Как внешним знаком безнадежно ускользающего от нас события стала и сама смерть Маэстро. Казалось, еще так недавно он плакал за банкетным столом сухими, искрящимися глазами (не знаю уж, как), сидя там, где всегда проходит ось праздника, а женщины все еще считали, что схватка в его постели позволит им отыграть назад свое время, и торопились соблазнить серебристого мастера, чтобы потом расстегивать мстительно блузки и, как всегда, подозревать Маэстро в оскорбительной лжи, суть которой, однако, они никогда не могли сформулировать.

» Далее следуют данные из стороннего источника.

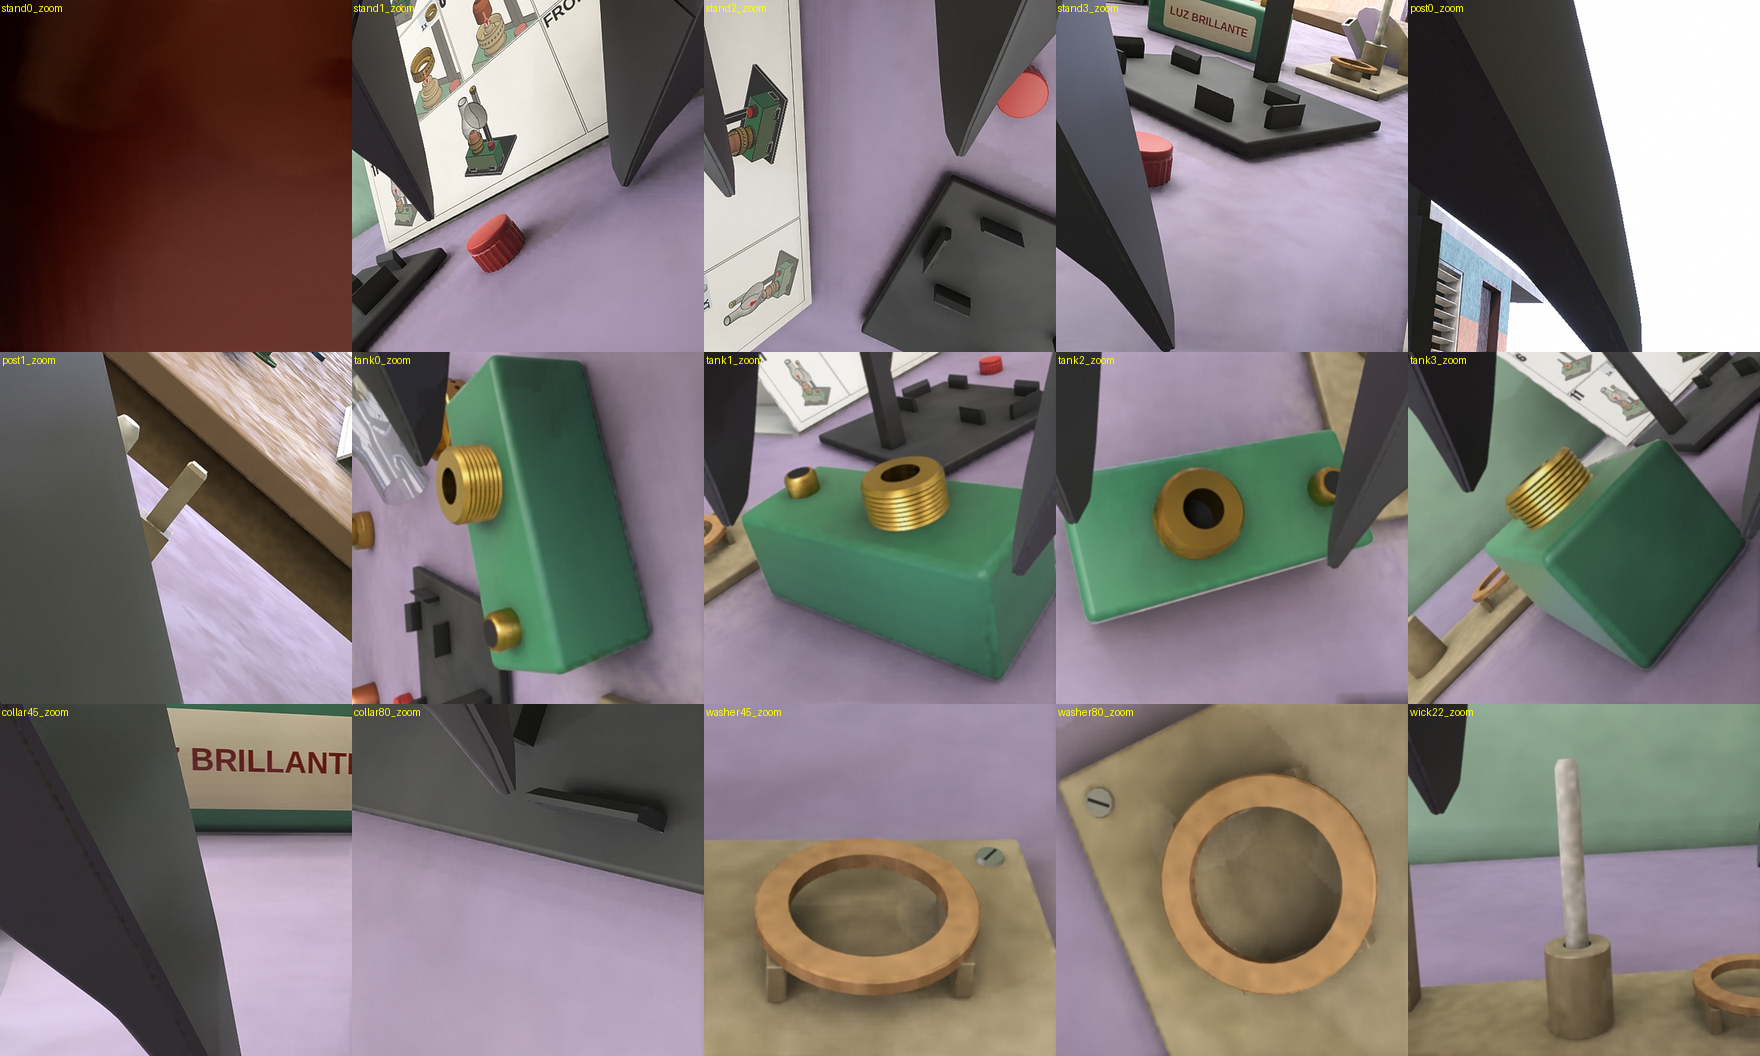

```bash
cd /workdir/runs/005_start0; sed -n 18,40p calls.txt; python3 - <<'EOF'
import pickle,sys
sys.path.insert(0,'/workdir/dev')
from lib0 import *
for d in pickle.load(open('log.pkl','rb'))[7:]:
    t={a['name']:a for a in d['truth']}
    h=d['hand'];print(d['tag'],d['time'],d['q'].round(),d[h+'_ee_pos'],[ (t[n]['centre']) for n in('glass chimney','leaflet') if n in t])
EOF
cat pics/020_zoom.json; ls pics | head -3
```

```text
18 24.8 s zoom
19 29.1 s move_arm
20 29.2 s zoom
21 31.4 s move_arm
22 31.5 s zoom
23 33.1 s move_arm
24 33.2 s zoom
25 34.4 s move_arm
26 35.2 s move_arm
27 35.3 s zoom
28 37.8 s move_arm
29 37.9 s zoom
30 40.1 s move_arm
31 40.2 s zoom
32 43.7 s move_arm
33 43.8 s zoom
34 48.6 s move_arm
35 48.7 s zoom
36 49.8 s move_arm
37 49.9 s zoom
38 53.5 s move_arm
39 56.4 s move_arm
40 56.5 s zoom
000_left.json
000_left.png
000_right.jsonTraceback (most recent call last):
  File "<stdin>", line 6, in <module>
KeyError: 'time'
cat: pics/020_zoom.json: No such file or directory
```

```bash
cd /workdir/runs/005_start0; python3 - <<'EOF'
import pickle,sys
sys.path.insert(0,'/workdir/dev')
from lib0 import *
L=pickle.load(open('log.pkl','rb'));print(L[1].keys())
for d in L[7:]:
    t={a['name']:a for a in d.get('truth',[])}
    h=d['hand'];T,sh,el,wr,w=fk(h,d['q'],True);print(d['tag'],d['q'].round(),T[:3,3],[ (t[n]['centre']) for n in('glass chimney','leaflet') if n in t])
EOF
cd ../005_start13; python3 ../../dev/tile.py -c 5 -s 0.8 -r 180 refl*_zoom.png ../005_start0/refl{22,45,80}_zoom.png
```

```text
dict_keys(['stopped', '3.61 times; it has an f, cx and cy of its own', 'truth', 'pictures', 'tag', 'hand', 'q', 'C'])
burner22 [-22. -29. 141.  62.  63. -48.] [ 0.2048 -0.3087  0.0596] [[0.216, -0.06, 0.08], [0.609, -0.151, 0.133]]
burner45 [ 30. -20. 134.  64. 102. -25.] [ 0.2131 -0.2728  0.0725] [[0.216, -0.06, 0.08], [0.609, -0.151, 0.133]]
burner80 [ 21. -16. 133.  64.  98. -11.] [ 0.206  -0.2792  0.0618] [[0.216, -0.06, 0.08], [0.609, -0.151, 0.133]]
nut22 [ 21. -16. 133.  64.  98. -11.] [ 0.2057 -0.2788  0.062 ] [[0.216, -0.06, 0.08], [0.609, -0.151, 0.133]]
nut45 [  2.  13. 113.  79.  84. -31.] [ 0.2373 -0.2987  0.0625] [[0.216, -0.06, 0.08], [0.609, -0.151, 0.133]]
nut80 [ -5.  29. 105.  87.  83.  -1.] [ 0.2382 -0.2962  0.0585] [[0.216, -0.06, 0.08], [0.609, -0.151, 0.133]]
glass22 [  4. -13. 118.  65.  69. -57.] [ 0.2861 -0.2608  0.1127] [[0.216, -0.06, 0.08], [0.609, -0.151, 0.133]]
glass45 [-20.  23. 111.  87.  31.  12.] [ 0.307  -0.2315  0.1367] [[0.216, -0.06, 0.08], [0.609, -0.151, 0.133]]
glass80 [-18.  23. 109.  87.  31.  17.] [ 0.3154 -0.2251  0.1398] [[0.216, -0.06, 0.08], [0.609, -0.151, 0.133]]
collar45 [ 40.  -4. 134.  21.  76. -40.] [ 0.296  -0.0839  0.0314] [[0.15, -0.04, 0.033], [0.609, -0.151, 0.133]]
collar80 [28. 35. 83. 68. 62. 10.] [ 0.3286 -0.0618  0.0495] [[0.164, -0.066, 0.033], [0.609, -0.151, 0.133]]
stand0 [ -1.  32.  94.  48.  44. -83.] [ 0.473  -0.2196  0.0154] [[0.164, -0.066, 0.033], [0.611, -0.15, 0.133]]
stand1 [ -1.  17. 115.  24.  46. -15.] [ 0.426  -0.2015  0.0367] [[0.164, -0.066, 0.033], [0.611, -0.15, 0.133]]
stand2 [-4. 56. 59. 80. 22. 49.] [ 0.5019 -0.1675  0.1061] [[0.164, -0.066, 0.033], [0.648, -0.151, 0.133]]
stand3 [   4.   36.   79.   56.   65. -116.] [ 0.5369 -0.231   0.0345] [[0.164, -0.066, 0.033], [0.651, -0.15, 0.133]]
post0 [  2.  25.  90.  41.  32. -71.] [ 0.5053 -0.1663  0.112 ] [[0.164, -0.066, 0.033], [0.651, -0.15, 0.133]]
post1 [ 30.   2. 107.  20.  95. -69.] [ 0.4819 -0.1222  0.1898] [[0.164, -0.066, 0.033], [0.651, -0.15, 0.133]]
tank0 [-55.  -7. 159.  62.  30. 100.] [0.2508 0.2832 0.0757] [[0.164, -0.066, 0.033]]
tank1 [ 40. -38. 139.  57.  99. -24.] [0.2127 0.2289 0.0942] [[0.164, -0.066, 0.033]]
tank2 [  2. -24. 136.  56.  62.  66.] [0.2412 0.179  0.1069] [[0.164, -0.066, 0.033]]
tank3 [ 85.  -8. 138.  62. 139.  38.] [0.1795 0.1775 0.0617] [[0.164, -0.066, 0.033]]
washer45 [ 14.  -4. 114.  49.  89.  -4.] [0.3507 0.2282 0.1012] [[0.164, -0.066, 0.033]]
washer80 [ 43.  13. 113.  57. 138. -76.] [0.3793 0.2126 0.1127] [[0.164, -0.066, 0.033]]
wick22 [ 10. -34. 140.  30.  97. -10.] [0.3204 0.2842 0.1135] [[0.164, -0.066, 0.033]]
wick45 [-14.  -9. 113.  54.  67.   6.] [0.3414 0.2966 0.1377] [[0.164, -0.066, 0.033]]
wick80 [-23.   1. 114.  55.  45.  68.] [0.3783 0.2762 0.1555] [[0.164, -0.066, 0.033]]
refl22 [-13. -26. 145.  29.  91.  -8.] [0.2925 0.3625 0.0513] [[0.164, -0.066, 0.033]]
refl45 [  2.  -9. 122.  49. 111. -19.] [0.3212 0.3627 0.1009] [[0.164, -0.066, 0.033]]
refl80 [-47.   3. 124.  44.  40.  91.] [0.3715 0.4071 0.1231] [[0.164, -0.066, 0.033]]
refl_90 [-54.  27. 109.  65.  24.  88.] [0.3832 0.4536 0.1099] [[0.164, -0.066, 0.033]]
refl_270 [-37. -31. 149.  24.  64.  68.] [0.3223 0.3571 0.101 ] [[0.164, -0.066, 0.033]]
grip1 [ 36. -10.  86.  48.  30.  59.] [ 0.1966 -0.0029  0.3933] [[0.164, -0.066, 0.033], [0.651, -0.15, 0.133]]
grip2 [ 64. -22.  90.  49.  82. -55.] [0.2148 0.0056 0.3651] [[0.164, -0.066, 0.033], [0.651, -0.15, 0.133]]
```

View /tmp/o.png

К тому же меня не оставляло чувство, что Маэстро все-таки провел нас, надул по-крупному и смерть его не больше, чем чудовищный перформанс, и мне так хотелось поднести к его посиневшим губам зеркало.
Хотя я, как никто другой, знала, что совокупление его существа со стек-лом, покрытым амальгамой, никогда не имело эффекта. Чего же ждать теперь, после того как несколько дней назад, спеша на очередную встречу, он вдруг почувствовал два укола, в шею и поясницу, и, прикрыв глаза, увидел, почти в центре спектра, далеко от красного, ближе к синему, ослепительную вспышку на грани удлиненных болью ресниц и понял, что наконец-то стал самим собой. И это еще не освобождение, но уже не болезнь (хотя врач, комкая хорошо пахнущий платок, сказал впоследствии – сердце). Это просто два потока времени, до того с завидной для посторонних легкостью текущие в нем параллельно, вдруг встретились, можно было бы добавить «в режиме катастрофы», если бы почему-то не было так светло.